The beauty of Unreal Engine 5 is that you don't need to run it at native resolution for it to look good, it's designed this way. The built in resolution scaler (Not DLSS or FSR) works great and looks as good as native down to 60% resolution at 4K. I haven't tried with DLSS on my 3080 12GB, but FSR has issues with particles, so I decided to use the built in scaler. I'm playing on a 6950XT at 4K with everything except global illumination on ultra at 65% resolution and I stay above 60fps with the only drops in the home base area while in Umbral. I think UE5 needs to market its resolution scaling far more, it's quite good.
It's kinda the point I've been trying to make a good long while, which is we're headed into the era of FSR/DLSS 'balanced' (~59% scale) for a lot of the more intensive/ue5 games. I haven't played this title personally, but I agree that the setting generally does not look bad at all IMHO regardless of upscaling tech, and given how Starfield/UE5 Fortnite were received (I haven't seen anyone complaining about the resolution on XSX) I don't think most people have a problem with it either. It makes sense when you think about it, as the resolutions are 2227*1253 (dlss) and 2259*1270 (fsr), which are essentially the max of the THX spec regarding distance per size/visual acuity, 40 degree arc, or as I like to put it: When you sit close-enough to a tv that it fills your whole vision without needing to move your head...that resolution should still be fine for the vast majority of people. I also think it's weird reviewers, if they test FSR/DLSS at all, generally go straight from 'quality' (66%, which is still often overkill imho) to "performance" (50%)....which can start to look a little questionable. It's almost like the modes match what they say on the tin, but people don't appear to care. Thanks for being a voice of reason.

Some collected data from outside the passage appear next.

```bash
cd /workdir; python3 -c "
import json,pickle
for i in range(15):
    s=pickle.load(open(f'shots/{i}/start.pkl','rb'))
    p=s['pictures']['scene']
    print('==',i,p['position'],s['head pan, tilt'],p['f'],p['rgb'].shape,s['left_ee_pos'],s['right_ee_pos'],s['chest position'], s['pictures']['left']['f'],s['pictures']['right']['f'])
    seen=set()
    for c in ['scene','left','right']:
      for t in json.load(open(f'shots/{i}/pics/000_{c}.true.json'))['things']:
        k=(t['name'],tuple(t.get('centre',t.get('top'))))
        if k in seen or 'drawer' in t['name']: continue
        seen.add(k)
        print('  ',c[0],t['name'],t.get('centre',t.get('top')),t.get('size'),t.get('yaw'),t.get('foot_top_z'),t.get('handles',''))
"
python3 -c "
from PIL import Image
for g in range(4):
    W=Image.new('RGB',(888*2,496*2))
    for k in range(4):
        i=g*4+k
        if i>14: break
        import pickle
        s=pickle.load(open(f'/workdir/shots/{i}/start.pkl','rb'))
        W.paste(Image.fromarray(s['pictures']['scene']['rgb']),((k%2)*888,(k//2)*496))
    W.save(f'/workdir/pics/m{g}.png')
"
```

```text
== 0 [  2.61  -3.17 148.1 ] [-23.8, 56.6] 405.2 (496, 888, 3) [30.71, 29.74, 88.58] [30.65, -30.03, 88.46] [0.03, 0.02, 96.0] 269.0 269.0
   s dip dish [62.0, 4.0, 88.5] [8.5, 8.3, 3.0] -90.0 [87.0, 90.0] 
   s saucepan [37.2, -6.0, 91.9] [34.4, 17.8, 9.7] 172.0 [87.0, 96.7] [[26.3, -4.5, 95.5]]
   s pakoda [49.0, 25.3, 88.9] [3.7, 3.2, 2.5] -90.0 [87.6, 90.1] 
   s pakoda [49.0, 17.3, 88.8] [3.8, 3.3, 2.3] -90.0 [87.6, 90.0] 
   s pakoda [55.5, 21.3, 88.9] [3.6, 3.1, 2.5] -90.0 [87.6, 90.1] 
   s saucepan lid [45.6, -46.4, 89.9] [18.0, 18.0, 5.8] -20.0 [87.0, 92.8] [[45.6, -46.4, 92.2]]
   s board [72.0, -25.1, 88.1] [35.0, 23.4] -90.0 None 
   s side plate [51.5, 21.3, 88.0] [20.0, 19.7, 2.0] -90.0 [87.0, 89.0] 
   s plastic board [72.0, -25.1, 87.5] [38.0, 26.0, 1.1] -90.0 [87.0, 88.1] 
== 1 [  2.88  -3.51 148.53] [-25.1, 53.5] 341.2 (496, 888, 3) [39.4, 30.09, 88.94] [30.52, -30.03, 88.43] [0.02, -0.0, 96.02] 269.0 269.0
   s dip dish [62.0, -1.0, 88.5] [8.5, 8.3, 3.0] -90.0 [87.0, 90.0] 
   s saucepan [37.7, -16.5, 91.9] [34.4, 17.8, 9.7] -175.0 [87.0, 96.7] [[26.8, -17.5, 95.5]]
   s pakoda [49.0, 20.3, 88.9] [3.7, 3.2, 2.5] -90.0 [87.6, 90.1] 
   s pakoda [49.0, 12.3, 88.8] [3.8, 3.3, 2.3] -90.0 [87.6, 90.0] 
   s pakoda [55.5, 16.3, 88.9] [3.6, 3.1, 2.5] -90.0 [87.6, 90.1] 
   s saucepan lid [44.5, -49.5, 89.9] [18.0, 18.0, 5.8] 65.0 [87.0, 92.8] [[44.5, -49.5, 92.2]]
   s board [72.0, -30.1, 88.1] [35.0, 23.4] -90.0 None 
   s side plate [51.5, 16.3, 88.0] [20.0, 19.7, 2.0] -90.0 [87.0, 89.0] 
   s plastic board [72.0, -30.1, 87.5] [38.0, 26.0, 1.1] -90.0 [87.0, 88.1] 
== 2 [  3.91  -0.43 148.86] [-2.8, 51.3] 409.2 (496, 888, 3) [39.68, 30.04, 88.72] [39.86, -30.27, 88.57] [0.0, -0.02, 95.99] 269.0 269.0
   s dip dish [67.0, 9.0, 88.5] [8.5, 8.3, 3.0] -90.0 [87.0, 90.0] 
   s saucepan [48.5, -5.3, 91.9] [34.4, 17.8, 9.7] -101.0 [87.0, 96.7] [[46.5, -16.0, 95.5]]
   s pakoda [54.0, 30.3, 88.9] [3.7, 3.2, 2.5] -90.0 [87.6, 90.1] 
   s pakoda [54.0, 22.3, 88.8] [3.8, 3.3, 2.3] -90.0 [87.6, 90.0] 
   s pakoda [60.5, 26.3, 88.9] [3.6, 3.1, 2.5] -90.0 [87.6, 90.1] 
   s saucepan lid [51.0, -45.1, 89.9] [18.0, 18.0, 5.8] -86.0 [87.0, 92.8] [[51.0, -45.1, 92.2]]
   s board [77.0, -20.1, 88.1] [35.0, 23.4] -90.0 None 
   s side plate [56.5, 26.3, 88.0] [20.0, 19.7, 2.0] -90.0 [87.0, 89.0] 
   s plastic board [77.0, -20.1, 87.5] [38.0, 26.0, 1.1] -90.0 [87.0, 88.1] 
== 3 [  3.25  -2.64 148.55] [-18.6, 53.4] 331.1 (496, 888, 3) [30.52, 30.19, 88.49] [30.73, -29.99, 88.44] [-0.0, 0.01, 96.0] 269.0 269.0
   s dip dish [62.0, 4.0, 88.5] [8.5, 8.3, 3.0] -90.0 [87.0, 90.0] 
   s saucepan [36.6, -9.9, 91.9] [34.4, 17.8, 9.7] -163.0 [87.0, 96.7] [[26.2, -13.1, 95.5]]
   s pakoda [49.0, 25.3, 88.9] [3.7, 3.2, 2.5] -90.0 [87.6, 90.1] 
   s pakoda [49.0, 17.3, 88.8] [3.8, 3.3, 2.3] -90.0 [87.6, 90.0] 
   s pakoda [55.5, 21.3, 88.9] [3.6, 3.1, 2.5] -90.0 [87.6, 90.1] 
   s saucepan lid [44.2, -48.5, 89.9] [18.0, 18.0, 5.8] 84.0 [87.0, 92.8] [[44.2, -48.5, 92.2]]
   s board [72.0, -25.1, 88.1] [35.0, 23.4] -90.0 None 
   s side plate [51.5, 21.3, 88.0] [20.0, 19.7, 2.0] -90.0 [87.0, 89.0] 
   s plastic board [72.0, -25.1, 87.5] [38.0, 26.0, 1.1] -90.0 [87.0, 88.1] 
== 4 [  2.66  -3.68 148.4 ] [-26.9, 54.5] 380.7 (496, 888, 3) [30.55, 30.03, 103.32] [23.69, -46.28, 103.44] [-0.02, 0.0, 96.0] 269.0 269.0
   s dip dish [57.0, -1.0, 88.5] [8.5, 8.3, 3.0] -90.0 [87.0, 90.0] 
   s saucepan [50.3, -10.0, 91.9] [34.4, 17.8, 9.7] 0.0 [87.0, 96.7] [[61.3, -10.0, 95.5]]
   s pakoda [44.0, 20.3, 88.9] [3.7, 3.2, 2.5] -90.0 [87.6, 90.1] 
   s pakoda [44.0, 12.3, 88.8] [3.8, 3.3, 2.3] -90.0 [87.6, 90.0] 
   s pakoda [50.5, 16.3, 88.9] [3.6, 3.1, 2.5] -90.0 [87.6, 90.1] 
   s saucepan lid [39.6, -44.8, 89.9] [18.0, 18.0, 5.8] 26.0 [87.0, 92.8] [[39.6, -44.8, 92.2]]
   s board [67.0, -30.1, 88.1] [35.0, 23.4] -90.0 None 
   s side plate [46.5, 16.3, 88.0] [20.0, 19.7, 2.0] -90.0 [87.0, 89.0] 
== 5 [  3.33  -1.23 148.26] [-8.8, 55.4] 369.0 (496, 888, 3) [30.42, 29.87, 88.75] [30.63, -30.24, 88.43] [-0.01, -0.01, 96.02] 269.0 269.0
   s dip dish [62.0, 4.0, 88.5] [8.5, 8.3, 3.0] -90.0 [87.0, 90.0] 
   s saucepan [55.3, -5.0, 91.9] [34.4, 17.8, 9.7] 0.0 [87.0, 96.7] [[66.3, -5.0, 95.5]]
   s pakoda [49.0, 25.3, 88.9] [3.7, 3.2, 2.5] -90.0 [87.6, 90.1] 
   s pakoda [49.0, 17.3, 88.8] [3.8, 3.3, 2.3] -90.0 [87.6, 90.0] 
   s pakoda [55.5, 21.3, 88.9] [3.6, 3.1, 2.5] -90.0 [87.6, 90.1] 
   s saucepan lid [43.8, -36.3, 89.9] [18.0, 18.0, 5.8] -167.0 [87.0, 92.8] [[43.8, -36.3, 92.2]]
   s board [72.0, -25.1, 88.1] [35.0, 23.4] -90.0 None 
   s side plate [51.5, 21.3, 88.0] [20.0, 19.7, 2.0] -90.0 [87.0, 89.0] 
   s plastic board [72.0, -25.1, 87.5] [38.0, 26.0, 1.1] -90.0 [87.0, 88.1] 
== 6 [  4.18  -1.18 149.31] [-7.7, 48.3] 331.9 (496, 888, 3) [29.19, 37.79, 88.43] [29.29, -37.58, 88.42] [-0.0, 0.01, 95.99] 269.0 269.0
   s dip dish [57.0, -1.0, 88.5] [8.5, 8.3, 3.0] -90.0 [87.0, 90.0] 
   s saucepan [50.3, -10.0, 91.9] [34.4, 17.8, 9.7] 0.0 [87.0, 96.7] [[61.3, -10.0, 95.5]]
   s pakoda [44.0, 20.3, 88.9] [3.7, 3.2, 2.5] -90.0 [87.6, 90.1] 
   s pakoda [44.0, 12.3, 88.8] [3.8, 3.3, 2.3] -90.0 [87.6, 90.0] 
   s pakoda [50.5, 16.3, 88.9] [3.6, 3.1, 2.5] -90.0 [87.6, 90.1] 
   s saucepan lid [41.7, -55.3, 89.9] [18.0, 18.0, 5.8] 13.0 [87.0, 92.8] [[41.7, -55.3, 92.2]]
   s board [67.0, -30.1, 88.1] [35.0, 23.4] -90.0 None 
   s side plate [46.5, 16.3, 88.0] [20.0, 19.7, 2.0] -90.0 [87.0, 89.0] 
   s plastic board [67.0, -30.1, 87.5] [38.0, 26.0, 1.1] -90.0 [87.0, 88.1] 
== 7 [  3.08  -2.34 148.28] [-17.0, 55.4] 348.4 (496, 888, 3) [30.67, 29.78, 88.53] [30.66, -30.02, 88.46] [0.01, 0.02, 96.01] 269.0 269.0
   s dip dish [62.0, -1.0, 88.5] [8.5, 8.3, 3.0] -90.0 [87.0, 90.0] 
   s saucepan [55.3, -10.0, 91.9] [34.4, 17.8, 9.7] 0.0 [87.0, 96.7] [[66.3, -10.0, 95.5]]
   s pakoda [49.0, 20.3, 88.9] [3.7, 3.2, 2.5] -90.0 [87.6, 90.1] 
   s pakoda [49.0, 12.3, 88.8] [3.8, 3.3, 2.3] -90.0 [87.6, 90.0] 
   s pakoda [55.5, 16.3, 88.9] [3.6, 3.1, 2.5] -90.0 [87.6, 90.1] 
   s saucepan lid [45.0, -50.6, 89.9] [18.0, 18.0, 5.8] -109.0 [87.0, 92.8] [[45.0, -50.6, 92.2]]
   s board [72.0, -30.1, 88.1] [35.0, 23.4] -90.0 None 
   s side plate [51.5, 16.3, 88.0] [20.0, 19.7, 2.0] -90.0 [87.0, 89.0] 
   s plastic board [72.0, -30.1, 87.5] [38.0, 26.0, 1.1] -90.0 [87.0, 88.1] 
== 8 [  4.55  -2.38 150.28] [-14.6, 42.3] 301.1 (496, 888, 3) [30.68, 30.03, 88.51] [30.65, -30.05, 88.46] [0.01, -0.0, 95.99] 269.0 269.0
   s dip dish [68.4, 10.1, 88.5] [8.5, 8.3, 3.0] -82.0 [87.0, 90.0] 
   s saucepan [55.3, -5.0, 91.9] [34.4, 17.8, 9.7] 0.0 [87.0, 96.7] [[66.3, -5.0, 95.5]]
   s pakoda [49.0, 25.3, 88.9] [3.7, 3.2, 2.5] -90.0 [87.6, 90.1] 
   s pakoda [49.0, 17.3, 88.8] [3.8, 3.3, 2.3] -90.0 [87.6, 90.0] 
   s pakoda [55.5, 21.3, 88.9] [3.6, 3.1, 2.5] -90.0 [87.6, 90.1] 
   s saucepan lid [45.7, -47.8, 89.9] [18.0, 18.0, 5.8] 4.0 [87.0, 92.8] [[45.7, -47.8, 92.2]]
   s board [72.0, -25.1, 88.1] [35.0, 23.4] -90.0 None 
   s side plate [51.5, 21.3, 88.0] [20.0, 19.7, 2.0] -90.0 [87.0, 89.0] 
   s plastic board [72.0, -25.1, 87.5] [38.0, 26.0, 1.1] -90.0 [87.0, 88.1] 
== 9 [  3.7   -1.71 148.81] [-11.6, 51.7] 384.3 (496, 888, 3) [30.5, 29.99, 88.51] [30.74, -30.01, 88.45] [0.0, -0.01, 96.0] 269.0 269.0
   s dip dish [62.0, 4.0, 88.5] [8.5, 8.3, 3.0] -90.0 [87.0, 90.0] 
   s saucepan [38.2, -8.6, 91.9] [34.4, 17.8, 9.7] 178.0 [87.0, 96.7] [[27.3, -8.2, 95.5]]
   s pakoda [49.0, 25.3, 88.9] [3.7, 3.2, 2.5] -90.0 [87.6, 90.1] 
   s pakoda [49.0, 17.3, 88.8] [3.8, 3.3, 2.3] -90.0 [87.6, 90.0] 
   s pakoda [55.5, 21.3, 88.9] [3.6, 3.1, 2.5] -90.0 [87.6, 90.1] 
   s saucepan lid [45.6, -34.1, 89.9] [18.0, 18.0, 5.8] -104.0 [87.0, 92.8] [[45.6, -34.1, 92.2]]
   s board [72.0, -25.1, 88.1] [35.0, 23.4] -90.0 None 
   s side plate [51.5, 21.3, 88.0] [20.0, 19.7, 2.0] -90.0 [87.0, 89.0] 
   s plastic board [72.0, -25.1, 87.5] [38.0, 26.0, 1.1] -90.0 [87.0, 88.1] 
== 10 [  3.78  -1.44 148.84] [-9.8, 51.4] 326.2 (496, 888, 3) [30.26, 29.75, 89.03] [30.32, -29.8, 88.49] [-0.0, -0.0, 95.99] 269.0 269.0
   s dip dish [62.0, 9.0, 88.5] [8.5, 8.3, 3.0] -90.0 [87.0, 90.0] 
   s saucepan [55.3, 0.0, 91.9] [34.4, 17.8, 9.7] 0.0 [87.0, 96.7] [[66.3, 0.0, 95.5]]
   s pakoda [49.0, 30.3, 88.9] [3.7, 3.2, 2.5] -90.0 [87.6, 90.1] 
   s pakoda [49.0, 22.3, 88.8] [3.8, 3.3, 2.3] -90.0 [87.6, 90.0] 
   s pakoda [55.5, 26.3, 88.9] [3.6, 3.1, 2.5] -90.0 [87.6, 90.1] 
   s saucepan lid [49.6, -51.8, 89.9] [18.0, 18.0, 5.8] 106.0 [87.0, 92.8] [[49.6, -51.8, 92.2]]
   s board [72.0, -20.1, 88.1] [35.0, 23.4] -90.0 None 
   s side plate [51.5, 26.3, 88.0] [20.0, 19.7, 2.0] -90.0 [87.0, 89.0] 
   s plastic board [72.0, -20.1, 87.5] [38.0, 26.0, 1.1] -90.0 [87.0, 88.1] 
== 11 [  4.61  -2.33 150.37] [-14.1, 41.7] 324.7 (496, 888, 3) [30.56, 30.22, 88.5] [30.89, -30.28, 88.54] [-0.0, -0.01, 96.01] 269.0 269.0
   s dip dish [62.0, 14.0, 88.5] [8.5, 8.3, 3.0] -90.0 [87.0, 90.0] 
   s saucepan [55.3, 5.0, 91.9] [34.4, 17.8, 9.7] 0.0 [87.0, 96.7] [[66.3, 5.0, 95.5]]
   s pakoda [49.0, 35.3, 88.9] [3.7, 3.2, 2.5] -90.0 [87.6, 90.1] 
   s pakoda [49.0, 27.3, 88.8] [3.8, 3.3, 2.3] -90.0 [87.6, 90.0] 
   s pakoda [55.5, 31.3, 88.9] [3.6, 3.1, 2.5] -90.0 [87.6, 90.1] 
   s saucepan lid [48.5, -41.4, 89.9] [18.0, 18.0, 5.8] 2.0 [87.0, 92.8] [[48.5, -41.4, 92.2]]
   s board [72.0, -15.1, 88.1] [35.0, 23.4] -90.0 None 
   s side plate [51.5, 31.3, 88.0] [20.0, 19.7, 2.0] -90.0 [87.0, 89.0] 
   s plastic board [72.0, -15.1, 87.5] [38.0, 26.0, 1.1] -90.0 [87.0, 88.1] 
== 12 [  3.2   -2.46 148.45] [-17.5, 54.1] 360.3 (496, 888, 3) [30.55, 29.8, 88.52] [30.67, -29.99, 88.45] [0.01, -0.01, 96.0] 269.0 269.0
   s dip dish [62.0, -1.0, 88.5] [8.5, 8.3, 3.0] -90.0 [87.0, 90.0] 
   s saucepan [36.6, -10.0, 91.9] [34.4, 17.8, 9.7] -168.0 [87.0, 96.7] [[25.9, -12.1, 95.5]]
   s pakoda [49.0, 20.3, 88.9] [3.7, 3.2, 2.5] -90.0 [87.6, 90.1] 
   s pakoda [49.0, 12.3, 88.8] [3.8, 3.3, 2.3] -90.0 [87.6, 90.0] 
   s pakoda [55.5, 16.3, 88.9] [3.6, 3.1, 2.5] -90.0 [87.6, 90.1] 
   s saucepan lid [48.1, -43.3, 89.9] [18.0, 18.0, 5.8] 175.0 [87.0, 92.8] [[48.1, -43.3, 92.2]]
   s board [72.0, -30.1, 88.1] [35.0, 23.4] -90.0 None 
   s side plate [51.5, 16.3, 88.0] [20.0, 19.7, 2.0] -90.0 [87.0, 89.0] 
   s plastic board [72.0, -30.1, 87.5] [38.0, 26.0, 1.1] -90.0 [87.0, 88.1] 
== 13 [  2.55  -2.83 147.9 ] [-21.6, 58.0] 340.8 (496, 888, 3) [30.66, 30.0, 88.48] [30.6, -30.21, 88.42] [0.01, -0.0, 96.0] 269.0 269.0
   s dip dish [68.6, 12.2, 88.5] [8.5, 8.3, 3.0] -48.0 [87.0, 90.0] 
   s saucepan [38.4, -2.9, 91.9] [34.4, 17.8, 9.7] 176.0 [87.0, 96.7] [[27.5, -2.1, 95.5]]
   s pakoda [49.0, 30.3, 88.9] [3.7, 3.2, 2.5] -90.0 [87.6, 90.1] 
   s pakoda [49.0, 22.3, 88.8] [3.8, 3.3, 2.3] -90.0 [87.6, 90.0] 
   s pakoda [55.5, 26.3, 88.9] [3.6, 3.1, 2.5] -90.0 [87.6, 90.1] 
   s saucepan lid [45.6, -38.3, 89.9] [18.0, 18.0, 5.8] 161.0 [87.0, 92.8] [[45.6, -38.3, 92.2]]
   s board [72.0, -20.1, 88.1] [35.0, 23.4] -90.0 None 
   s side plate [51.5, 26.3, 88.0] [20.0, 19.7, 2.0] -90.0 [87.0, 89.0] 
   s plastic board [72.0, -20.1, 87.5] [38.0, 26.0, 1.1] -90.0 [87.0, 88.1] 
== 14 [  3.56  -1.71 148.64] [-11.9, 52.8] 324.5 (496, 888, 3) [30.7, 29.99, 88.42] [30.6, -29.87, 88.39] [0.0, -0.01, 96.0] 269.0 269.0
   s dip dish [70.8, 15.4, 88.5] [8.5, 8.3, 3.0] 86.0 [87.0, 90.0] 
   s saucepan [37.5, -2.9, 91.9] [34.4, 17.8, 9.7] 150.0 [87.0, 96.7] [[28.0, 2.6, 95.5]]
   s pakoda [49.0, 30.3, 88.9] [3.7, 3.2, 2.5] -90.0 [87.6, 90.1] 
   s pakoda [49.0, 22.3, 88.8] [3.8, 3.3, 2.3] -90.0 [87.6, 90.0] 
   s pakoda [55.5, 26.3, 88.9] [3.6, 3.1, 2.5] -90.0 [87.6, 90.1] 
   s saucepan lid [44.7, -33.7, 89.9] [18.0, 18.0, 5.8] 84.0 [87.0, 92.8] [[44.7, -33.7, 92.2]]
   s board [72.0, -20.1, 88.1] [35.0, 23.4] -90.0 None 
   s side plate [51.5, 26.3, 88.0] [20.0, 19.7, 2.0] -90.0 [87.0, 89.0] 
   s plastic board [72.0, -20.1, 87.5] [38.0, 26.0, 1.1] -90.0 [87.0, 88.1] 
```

I find it amusing that people are using this game as an example of why people don't need more than 8GB of VRAM. First of all, the texture quality in this title isn't particularly good. Second of all, let's not act like every game successfully pulls apart system/vram allocation from the shared ram pool of a console. Ideally, yes, and in that case because of the whatever it is, ~14GB available to a console should generally equal an ~8/6GB split, but you need to realize that just doesn't always happen; some PC ports require 10-12, rarely 12+GB atm of one or the other if not both. If you want to criticize all of those developers for their PC ports that's fine, but it doesn't change the reality that it has and will happen, especially as we move to lower native resolutions on current-gen consoles (which will happen not only bc ue5 is heavy and/or so there is the perception of games doing more and are looking better on the same hardware, but to capitalize on the potential of a ps5pro) or more intensive settings on PC. The one thing that truly might save you is the fact the XSS has (really 8GB, 2GB is 32-bit) 10GB of ram and developers are forced to release a port for it if they join the Xbox ecosystem. That doesn't, however, mean that that console won't eventually fall into 720p territory. It's already sub-900p in a lot of instances, even if you try to make the arguement 1080p is the general aim. You can fight it all you want, but the reality is that not only is 8GB questionable for 1080p, but 12GB is questionable for 1440p when matching GPU performance to it's buffer. There absolutely already is and will be more instances in the future a 4070ti will be below 1440p/60 simply because of the buffer; that's a card that seriously could use 13-14GB but doesn't have 16GB because product segmentation and the art of the upsell to the 4080. We can agree to disagree, but let's revisit this topic after the release of the PS5pro, Blackwell, and 3nm Navi. Heck, maybe after the release of Battlemage/Navi4x (which will likely match their performance to 16GB exactly and aim for 1440p; relegating 4080 to the same market
eventually). Those cards will almost certainly be 16GB, and the next-gen likely 16-32GB. When you stop and realize the next consoles themselves will probably be 32GB, and the then older consoles then likely relegated to (1080p-)1440p maximum, it all starts to make sense. I'm not saying you're completely wrong at the moment, but wrt the fairly-immediate and especially longer-term future (especially in terms of spending $400+ on a video card) I would certainly opt for obtaining a larger buffer. People can choose to believe 4070ti is not planned for obsolescence by having 12GB or 4070 having the performance of a card that only needs ~10-11GB, but those will be the same people nVIDIA will target their fomo using settings unplayable on them when Blackwell releases. That's just (how nVIDIA runs their) business of selling new video cards, which is important to understand is incredibly savvy but also incredibly shitty for customers. They know that people will forget about this conversation when the next-generation releases and 10-12GB cards are old news and/or relegated to 1080p, just as they have now done several times before with 3/6GB cards. To bring it full circle, I and likely other people will then recommend people run those cards at 4k DLSS balanced, or roughly 59% scale (as Colossus recommends), if not 50%/'performance'/1080p.